Biosorption Kinetices of Nitrate onto Tamrind Fruit Shells

The biosorption of nitrate (NO₃⁻) onto the surface of tamarind fruit shells (TFS) is first time explored in this study, through the continuously stirred batch reactors (CMBR). The removal kinetics of NO₃⁻ was assessed based on different initial concentrations of NO₃⁻, biosorbent sizes, and agitation speeds. pH played a major role in the uptake of NO₃⁻ by TFS and about 92.6% removal was noticed at a pH of 5. An optimum dose of 10 g/l of 0.13 mm size (geometric mean size) TFS was assessed, at NO₃⁻ level of 60 mg/l. Irrespective of the initial NO₃⁻ concentrations adopted in the kinetics study (10, 40, 70, and 100 mg/l), two distinct zones such as rapid and slow biosorptions were identified. Further, within 30 min of contact time, more than 50% of initial NO₃⁻ was sorbed onto TFS and;an equilibrium was attained at 3 h.
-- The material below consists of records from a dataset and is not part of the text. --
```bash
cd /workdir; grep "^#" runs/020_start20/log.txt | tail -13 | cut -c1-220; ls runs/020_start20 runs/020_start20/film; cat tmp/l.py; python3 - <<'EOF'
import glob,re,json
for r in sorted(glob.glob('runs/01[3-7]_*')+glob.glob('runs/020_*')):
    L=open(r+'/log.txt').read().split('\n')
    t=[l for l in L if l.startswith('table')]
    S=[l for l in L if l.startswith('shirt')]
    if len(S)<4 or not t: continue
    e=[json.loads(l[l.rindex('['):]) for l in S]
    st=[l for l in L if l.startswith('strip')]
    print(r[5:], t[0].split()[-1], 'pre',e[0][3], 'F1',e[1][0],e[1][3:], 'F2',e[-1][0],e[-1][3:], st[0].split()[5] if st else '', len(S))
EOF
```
Although the overall biosorption kinetics of NO₃⁻ by TFS was well described by pseudo first-order kinetics (Lagergren's model), but the applicability of the integrated rate model (second order) was also revealed for rapid stage zone. The biosorption rate limiting step was assessed by the dependence of removal rates (mg/g/h1/2) with respect to different initial concentrations of NO₃⁻, TFS sizes, and agitation speeds. From this, it was concluded that the pore diffusion is the rate limiting step in rapid biosorptionwhere as, film diffusion is the rate limiting in slow sorption zone.